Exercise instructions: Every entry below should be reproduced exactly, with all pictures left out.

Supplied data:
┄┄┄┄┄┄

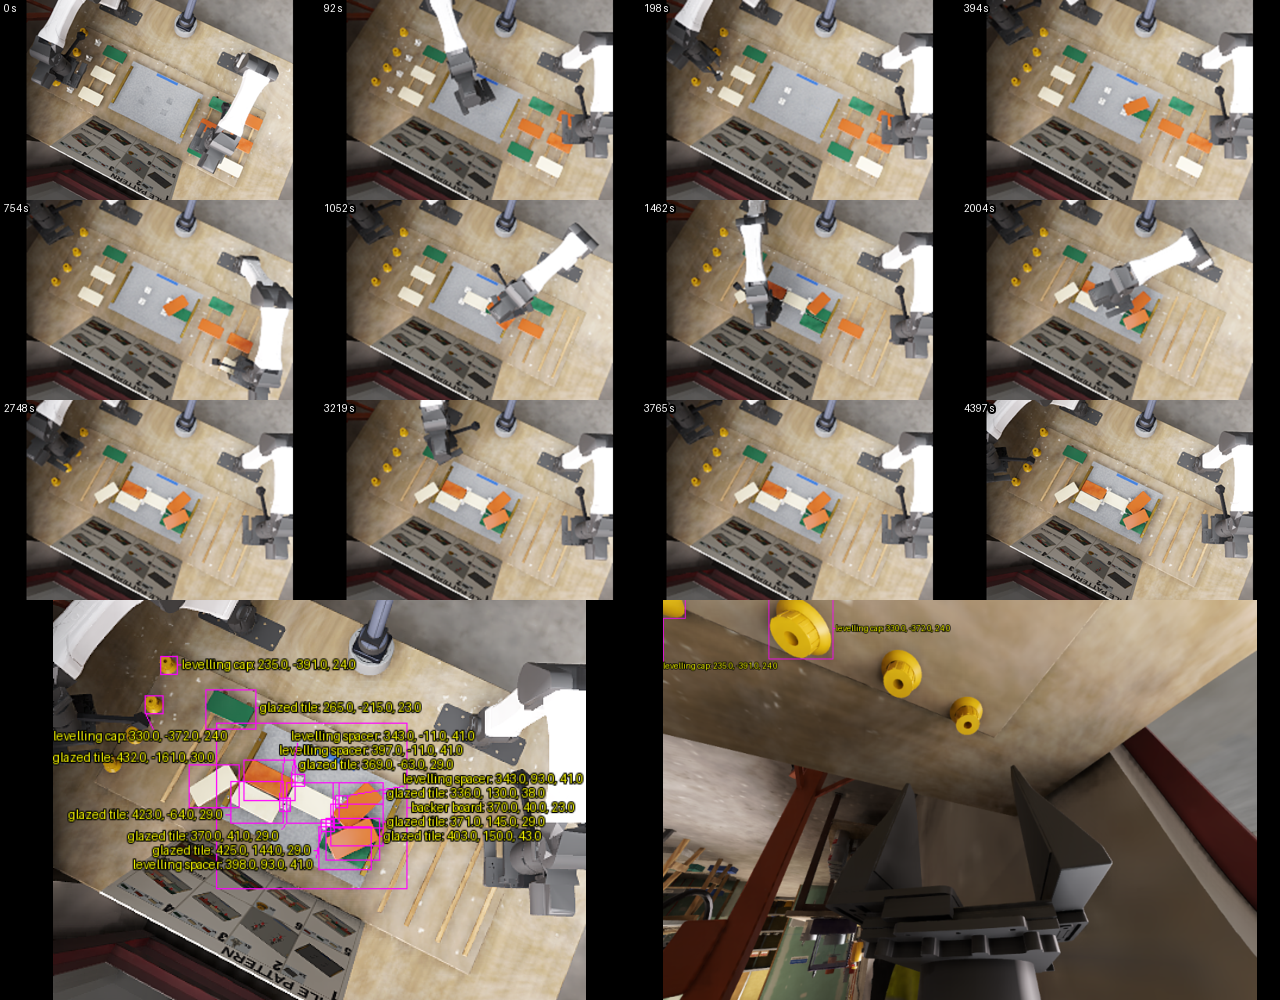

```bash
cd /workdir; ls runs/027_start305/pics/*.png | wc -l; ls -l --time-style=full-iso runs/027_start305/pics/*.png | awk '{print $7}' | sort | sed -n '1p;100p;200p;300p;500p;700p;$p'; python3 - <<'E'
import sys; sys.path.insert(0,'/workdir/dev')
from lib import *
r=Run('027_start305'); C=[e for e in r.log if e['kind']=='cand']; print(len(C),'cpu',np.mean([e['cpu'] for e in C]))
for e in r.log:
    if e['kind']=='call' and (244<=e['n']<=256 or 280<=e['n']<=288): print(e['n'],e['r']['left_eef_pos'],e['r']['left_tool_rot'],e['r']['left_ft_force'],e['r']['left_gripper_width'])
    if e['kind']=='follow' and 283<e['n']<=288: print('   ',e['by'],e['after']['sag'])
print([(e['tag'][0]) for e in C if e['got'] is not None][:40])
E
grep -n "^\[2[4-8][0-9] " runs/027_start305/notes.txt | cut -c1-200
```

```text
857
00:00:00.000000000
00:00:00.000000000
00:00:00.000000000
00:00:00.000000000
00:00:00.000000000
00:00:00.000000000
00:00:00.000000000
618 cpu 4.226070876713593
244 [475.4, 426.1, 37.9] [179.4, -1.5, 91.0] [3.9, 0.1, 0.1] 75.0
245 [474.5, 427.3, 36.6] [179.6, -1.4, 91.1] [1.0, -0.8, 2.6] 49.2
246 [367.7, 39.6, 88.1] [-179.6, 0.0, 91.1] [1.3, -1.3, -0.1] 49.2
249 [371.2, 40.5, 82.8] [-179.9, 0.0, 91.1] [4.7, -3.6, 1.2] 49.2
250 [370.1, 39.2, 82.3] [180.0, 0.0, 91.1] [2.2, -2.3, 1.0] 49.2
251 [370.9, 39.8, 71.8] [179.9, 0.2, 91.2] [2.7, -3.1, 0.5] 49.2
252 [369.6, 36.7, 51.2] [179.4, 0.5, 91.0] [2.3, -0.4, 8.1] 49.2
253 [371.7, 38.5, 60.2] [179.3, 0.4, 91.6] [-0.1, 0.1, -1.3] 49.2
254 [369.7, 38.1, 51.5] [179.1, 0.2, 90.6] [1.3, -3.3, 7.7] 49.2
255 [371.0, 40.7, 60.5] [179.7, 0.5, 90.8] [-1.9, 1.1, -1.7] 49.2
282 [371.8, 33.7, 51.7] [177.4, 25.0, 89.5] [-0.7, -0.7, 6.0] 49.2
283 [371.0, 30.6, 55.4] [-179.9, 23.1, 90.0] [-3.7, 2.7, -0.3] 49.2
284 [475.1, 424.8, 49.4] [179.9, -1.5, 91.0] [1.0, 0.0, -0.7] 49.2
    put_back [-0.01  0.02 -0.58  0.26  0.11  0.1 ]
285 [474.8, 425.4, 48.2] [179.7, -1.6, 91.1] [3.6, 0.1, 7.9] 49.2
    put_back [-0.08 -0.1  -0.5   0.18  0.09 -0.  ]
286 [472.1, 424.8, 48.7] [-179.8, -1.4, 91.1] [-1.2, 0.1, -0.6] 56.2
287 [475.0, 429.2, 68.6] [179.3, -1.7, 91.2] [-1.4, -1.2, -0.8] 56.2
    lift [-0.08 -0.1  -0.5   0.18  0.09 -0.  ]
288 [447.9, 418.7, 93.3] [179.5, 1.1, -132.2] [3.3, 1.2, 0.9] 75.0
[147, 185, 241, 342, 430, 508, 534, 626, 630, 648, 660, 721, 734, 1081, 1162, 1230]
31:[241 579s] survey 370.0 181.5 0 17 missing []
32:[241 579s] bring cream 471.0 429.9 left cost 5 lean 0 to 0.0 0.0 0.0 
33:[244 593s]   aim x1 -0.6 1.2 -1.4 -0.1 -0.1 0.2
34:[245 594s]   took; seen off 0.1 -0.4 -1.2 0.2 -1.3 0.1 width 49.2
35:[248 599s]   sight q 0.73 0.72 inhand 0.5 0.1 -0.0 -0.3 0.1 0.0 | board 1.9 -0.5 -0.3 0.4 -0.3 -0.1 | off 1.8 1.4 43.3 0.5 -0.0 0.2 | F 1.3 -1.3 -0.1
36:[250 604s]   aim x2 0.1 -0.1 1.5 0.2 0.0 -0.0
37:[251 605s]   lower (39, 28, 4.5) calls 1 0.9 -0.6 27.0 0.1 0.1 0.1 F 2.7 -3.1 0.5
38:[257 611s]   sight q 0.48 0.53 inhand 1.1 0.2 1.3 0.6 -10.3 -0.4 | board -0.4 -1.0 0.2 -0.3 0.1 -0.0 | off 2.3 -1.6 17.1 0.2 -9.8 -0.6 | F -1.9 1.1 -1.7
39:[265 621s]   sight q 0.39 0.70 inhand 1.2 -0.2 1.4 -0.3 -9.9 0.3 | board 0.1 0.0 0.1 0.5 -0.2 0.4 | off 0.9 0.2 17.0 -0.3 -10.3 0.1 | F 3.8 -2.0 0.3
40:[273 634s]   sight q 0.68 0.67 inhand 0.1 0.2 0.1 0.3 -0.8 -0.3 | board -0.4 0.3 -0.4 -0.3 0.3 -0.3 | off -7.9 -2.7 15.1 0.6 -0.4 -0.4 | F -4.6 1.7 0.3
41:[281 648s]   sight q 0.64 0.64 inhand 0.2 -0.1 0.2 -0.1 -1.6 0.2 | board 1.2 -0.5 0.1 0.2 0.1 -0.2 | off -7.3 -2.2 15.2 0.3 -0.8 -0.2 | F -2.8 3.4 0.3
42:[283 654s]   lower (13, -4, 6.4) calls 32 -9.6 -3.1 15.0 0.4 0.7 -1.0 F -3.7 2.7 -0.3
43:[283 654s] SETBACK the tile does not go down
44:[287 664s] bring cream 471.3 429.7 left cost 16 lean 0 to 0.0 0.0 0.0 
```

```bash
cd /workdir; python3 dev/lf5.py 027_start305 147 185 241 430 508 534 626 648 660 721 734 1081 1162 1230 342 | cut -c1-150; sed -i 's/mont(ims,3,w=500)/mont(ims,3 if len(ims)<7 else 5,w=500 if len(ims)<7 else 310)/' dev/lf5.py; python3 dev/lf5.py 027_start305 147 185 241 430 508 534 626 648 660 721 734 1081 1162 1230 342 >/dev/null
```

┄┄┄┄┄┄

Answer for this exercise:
```bash
cd /workdir; ls runs/027_start305/pics/*.png | wc -l; ls -l --time-style=full-iso runs/027_start305/pics/*.png | awk '{print $7}' | sort | sed -n '1p;100p;200p;300p;500p;700p;$p'; python3 - <<'E'
import sys; sys.path.insert(0,'/workdir/dev')
from lib import *
r=Run('027_start305'); C=[e for e in r.log if e['kind']=='cand']; print(len(C),'cpu',np.mean([e['cpu'] for e in C]))
for e in r.log:
    if e['kind']=='call' and (244<=e['n']<=256 or 280<=e['n']<=288): print(e['n'],e['r']['left_eef_pos'],e['r']['left_tool_rot'],e['r']['left_ft_force'],e['r']['left_gripper_width'])
    if e['kind']=='follow' and 283<e['n']<=288: print('   ',e['by'],e['after']['sag'])
print([(e['tag'][0]) for e in C if e['got'] is not None][:40])
E
grep -n "^\[2[4-8][0-9] " runs/027_start305/notes.txt | cut -c1-200
```

```text
857
00:00:00.000000000
00:00:00.000000000
00:00:00.000000000
00:00:00.000000000
00:00:00.000000000
00:00:00.000000000
00:00:00.000000000
618 cpu 4.226070876713593
244 [475.4, 426.1, 37.9] [179.4, -1.5, 91.0] [3.9, 0.1, 0.1] 75.0
245 [474.5, 427.3, 36.6] [179.6, -1.4, 91.1] [1.0, -0.8, 2.6] 49.2
246 [367.7, 39.6, 88.1] [-179.6, 0.0, 91.1] [1.3, -1.3, -0.1] 49.2
249 [371.2, 40.5, 82.8] [-179.9, 0.0, 91.1] [4.7, -3.6, 1.2] 49.2
250 [370.1, 39.2, 82.3] [180.0, 0.0, 91.1] [2.2, -2.3, 1.0] 49.2
251 [370.9, 39.8, 71.8] [179.9, 0.2, 91.2] [2.7, -3.1, 0.5] 49.2
252 [369.6, 36.7, 51.2] [179.4, 0.5, 91.0] [2.3, -0.4, 8.1] 49.2
253 [371.7, 38.5, 60.2] [179.3, 0.4, 91.6] [-0.1, 0.1, -1.3] 49.2
254 [369.7, 38.1, 51.5] [179.1, 0.2, 90.6] [1.3, -3.3, 7.7] 49.2
255 [371.0, 40.7, 60.5] [179.7, 0.5, 90.8] [-1.9, 1.1, -1.7] 49.2
282 [371.8, 33.7, 51.7] [177.4, 25.0, 89.5] [-0.7, -0.7, 6.0] 49.2
283 [371.0, 30.6, 55.4] [-179.9, 23.1, 90.0] [-3.7, 2.7, -0.3] 49.2
284 [475.1, 424.8, 49.4] [179.9, -1.5, 91.0] [1.0, 0.0, -0.7] 49.2
    put_back [-0.01  0.02 -0.58  0.26  0.11  0.1 ]
285 [474.8, 425.4, 48.2] [179.7, -1.6, 91.1] [3.6, 0.1, 7.9] 49.2
    put_back [-0.08 -0.1  -0.5   0.18  0.09 -0.  ]
286 [472.1, 424.8, 48.7] [-179.8, -1.4, 91.1] [-1.2, 0.1, -0.6] 56.2
287 [475.0, 429.2, 68.6] [179.3, -1.7, 91.2] [-1.4, -1.2, -0.8] 56.2
    lift [-0.08 -0.1  -0.5   0.18  0.09 -0.  ]
288 [447.9, 418.7, 93.3] [179.5, 1.1, -132.2] [3.3, 1.2, 0.9] 75.0
[147, 185, 241, 342, 430, 508, 534, 626, 630, 648, 660, 721, 734, 1081, 1162, 1230]
31:[241 579s] survey 370.0 181.5 0 17 missing []
32:[241 579s] bring cream 471.0 429.9 left cost 5 lean 0 to 0.0 0.0 0.0 
33:[244 593s]   aim x1 -0.6 1.2 -1.4 -0.1 -0.1 0.2
34:[245 594s]   took; seen off 0.1 -0.4 -1.2 0.2 -1.3 0.1 width 49.2
35:[248 599s]   sight q 0.73 0.72 inhand 0.5 0.1 -0.0 -0.3 0.1 0.0 | board 1.9 -0.5 -0.3 0.4 -0.3 -0.1 | off 1.8 1.4 43.3 0.5 -0.0 0.2 | F 1.3 -1.3 -0.1
36:[250 604s]   aim x2 0.1 -0.1 1.5 0.2 0.0 -0.0
37:[251 605s]   lower (39, 28, 4.5) calls 1 0.9 -0.6 27.0 0.1 0.1 0.1 F 2.7 -3.1 0.5
38:[257 611s]   sight q 0.48 0.53 inhand 1.1 0.2 1.3 0.6 -10.3 -0.4 | board -0.4 -1.0 0.2 -0.3 0.1 -0.0 | off 2.3 -1.6 17.1 0.2 -9.8 -0.6 | F -1.9 1.1 -1.7
39:[265 621s]   sight q 0.39 0.70 inhand 1.2 -0.2 1.4 -0.3 -9.9 0.3 | board 0.1 0.0 0.1 0.5 -0.2 0.4 | off 0.9 0.2 17.0 -0.3 -10.3 0.1 | F 3.8 -2.0 0.3
40:[273 634s]   sight q 0.68 0.67 inhand 0.1 0.2 0.1 0.3 -0.8 -0.3 | board -0.4 0.3 -0.4 -0.3 0.3 -0.3 | off -7.9 -2.7 15.1 0.6 -0.4 -0.4 | F -4.6 1.7 0.3
41:[281 648s]   sight q 0.64 0.64 inhand 0.2 -0.1 0.2 -0.1 -1.6 0.2 | board 1.2 -0.5 0.1 0.2 0.1 -0.2 | off -7.3 -2.2 15.2 0.3 -0.8 -0.2 | F -2.8 3.4 0.3
42:[283 654s]   lower (13, -4, 6.4) calls 32 -9.6 -3.1 15.0 0.4 0.7 -1.0 F -3.7 2.7 -0.3
43:[283 654s] SETBACK the tile does not go down
44:[287 664s] bring cream 471.3 429.7 left cost 16 lean 0 to 0.0 0.0 0.0 
```

```bash
cd /workdir; python3 dev/lf5.py 027_start305 147 185 241 430 508 534 626 648 660 721 734 1081 1162 1230 342 | cut -c1-150; sed -i 's/mont(ims,3,w=500)/mont(ims,3 if len(ims)<7 else 5,w=500 if len(ims)<7 else 310)/' dev/lf5.py; python3 dev/lf5.py 027_start305 147 185 241 430 508 534 626 648 660 721 734 1081 1162 1230 342 >/dev/null
```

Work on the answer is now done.